Мне не остается ничего другого, как слушать.
"Мы показали ему клип, где ты поешь "Виселицу".
Этого никогда не было в эфире, так что Капитолий не мог это использовать, когда превращал Пита в одержимого.
Он говорит, что узнал песню."
На мгновение мое сердце пропускает удар.
Потом я понимаю, что это лиш влияние яда ос убийц.
"Он не мог, Хейтмич.
Он никогда не слышал, как я пою эту песню.
"не ты.
Твой отец.
Он слышал его пение однажды, когда тот приходил торговать в пекарню.
Пит был маленьким, лет шесть-семь, но он запомнил это, потому что он специально слушал, чтобы увидеть ,если птицы перестанут петь.
"Уверен они прекращали."
"Шесть или семь.
Это было бы перед тем, как моя мать запретила песню
Примерно в это время я выучила ее.
"Я там тоже была?"
"Не бери в голову.
Конечно, все еще нет воспоминаний о тебе.

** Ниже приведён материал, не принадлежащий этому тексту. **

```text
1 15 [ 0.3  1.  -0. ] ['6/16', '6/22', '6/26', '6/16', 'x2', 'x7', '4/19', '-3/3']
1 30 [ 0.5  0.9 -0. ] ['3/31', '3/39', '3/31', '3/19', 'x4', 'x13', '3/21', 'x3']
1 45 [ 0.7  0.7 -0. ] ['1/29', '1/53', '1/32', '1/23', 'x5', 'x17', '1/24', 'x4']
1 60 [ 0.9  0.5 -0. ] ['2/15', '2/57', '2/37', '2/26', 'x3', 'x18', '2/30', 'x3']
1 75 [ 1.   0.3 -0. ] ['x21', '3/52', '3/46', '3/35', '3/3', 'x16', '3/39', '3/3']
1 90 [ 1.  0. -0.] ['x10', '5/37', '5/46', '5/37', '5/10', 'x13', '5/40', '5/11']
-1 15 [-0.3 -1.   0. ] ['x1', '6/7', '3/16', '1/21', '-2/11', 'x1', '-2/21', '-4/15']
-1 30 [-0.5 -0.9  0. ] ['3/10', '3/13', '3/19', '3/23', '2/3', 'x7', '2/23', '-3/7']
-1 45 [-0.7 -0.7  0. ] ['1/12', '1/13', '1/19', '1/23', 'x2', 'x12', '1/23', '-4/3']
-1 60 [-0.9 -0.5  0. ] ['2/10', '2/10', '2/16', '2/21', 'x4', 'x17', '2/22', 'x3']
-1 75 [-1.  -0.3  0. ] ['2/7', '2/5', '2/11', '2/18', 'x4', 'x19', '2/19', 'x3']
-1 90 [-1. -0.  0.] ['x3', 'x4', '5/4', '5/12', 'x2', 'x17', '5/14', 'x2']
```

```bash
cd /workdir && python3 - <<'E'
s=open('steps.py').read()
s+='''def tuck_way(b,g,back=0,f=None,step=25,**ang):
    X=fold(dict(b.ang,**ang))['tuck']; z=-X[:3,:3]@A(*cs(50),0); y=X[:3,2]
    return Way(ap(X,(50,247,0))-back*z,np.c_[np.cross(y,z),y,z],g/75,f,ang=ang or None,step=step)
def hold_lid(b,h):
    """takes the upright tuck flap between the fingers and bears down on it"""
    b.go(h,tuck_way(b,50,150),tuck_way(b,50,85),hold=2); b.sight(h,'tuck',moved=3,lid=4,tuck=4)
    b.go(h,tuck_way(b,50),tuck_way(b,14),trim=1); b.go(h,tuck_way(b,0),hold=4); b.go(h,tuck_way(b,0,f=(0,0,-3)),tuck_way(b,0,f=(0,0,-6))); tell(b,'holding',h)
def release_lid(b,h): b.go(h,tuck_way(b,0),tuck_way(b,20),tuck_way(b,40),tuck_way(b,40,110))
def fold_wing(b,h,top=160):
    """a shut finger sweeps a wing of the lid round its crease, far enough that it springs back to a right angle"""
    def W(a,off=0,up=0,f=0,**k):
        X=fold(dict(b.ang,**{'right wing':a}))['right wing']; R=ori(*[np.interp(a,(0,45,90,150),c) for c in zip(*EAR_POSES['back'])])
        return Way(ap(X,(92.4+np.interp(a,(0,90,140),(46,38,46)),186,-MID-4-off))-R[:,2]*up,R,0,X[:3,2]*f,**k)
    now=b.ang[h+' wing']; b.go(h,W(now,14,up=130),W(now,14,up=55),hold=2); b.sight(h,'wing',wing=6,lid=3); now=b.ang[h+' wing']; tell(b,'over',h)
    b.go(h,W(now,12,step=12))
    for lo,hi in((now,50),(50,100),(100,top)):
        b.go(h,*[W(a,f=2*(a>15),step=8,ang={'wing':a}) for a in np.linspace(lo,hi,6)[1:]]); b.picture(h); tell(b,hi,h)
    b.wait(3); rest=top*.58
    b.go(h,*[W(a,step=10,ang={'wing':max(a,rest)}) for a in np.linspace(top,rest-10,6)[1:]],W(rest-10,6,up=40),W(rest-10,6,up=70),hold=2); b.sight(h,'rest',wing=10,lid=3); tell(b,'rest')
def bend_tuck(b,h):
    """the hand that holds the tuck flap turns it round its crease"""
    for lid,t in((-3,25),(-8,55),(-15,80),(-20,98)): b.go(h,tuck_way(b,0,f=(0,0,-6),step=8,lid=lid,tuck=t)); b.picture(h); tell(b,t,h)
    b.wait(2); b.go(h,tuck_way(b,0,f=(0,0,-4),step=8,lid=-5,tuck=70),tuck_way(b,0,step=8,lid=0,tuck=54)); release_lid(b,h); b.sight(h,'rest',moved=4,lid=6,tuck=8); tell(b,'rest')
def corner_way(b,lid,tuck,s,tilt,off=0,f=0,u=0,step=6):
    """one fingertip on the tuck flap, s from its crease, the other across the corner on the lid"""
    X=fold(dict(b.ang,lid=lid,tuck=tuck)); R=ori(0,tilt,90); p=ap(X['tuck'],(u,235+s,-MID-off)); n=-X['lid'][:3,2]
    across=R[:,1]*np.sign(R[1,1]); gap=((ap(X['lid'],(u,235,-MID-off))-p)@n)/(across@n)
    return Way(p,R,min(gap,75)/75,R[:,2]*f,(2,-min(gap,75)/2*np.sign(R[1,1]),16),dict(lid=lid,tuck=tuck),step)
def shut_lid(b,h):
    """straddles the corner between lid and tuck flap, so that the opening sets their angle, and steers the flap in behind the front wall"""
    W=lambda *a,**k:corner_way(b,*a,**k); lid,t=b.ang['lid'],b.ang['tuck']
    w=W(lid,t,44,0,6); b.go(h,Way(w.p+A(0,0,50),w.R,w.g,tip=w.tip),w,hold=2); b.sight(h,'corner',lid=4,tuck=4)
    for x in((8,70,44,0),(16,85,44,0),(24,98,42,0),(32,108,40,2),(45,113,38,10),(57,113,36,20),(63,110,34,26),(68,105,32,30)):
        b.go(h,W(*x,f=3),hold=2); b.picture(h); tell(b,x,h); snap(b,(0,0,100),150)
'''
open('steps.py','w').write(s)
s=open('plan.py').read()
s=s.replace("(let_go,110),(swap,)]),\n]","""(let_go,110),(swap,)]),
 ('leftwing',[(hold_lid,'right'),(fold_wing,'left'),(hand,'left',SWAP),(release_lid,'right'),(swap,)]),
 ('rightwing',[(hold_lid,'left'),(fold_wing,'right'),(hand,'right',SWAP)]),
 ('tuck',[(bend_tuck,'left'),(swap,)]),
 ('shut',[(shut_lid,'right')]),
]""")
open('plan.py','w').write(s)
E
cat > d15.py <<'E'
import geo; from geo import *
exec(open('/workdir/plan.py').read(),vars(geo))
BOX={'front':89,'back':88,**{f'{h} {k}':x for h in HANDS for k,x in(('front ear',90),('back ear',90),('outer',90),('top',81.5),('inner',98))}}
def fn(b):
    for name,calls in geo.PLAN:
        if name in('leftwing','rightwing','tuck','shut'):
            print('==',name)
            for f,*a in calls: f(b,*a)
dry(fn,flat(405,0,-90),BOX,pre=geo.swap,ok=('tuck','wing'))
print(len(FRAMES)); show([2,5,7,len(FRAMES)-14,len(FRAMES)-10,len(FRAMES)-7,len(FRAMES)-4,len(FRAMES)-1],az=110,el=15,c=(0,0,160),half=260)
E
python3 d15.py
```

Но это первая связь с тобой, которая не вызвала у него умственного помешательства," говорит Хеймич.
"Это уже кое-что, Китнисс."
мой отец
кажется,сегодня он присутствует везде
Погибает в шахте.
Поет и пробивает путь в затуманенное сознание Пита.
Мерцет во взгляде, которым Боггс одаривает меня, когда он в покровительственном жесте укутыкает мои плечи в одеяло.
Я так сильно скучаю по нему, что это причиняет боль.
Стрельба на улице усиливается.
Гейл с спешит с группой мятежников, страстно желая поучавствовать в бою.
Я не прошусь в бой, они бы все равно меня не пустили.
Да я все равно не в состоянии, в моей крови нет тепла.
Я хочу, чтобы Пит был здесь- старый Пит - он был бы в состоянии объяснить, почему неправильно применять огонь, когда люди, любые люди, пытаются выбраться из горы.
Или моя собственная история делает меня слишком чувствительной? Разве мы не на войне? Разве есть другой способ убить наших врагов?
Ночь наступает быстро.
Огромные, яркие прожекторы включены, освещая площадь.
Каждая лампа должна гореть в полную мощность на территории вокзала.
Даже с моей позиции я ясно вижу всю площадь, через зеркальное стекло расположенное по всей длине здания.
Не возможно пропустить прибытие поезда или даже человека.
Но проходят часы и никто не выходит.
С каждой минутой становится все трудно предположить, что кто-либо пережил нападение на Орех.
Ближе к полуночи, приезжает Крессида, и прикрепляет микрофон к моему костюму.
"Зачем это?" спрашиваю я.
Голос Хеймича объясняет мне.
"Я знаю, что ты этого не любишь, но нам нужно, чтобы ты произнесла речь."
"Речь?" говорю я, моментально меня начинает подташнивать.
" Я продиктую тебе каждое слово" уверяет он меня.
"Тебе только нужно повторять за мной.
Видишь, люди в горе не подают признаков жизни.